En conclusion, en supposant que malgré l’atmosphère ambiante, que Donald Tusk a bien résumée dans son récent discours, un accord finisse par être trouvé avec le Royaume-Uni, et qu’il ne s’agisse ni du Brexit dur ni de l’absence de Brexit, l’option du partenariat continental devrait s’avérer plus avantageuse que celle du Brexit souple car elle réunit des caractéristiques de l’option souple et de l’option dure en plus de proposer une spécificité qui n’existe dans aucune d’entre elles. L’option du partenariat continental offre un autre avantage par rapport aux autres, qui permettrait au Royaume-Uni de maintenir un lien étroit avec l’UE. Parce qu’ils sont fondés sur la libre circulation des travailleurs afin d’autoriser la libre circulation des biens, des services et des capitaux, ni l’option absence de Brexit (autrement dit l’adhésion à l’UE) ni l’option Brexit souple (c’est-à-dire les modèles de l’EEE et de la Suisse pour les pays non-membres de l’UE) ne semblent réalistes pour traiter avec des pays comme la Turquie.

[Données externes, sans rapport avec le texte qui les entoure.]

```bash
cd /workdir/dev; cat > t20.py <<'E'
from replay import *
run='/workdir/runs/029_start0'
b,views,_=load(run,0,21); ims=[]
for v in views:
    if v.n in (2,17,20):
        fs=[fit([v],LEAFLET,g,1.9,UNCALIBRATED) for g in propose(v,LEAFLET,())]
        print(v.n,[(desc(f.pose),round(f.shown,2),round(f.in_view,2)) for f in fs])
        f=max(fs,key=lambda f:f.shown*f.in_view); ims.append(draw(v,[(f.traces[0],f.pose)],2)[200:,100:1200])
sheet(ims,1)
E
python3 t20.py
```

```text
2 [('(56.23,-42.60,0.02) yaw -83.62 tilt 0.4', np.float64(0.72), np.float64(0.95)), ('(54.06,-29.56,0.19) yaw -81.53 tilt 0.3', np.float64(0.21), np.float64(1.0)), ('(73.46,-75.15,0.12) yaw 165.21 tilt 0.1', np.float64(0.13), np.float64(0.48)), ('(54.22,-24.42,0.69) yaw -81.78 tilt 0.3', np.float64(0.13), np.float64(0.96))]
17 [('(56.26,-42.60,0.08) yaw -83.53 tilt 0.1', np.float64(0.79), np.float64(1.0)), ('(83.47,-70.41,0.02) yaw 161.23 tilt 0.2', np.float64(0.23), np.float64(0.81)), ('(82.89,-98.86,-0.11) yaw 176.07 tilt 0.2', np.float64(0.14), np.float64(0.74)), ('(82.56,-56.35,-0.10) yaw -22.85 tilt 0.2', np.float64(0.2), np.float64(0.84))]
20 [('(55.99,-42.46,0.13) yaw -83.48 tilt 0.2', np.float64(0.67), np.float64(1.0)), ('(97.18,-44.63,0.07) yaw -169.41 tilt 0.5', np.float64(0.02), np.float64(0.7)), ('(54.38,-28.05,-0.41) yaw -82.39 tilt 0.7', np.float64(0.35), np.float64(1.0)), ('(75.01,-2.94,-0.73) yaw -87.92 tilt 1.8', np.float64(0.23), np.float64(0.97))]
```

À l’inverse, le modèle de partenariat continental sans libre circulation de la main-d’œuvre pourrait s’appliquer non seulement au Royaume-Uni post-Brexit mais aussi à la Turquie et aux autres pays voisins de l’UE.
[1] Simon Wells, Liz Martins et Douglas Lippoldt, « Un Brexit de plus en plus dur : réévaluation des perspectives d’un divorce complexe », HSBC Global Research, 6 octobre 2016.
[2] Il pourrait cependant participer à la politique commerciale de l’UE.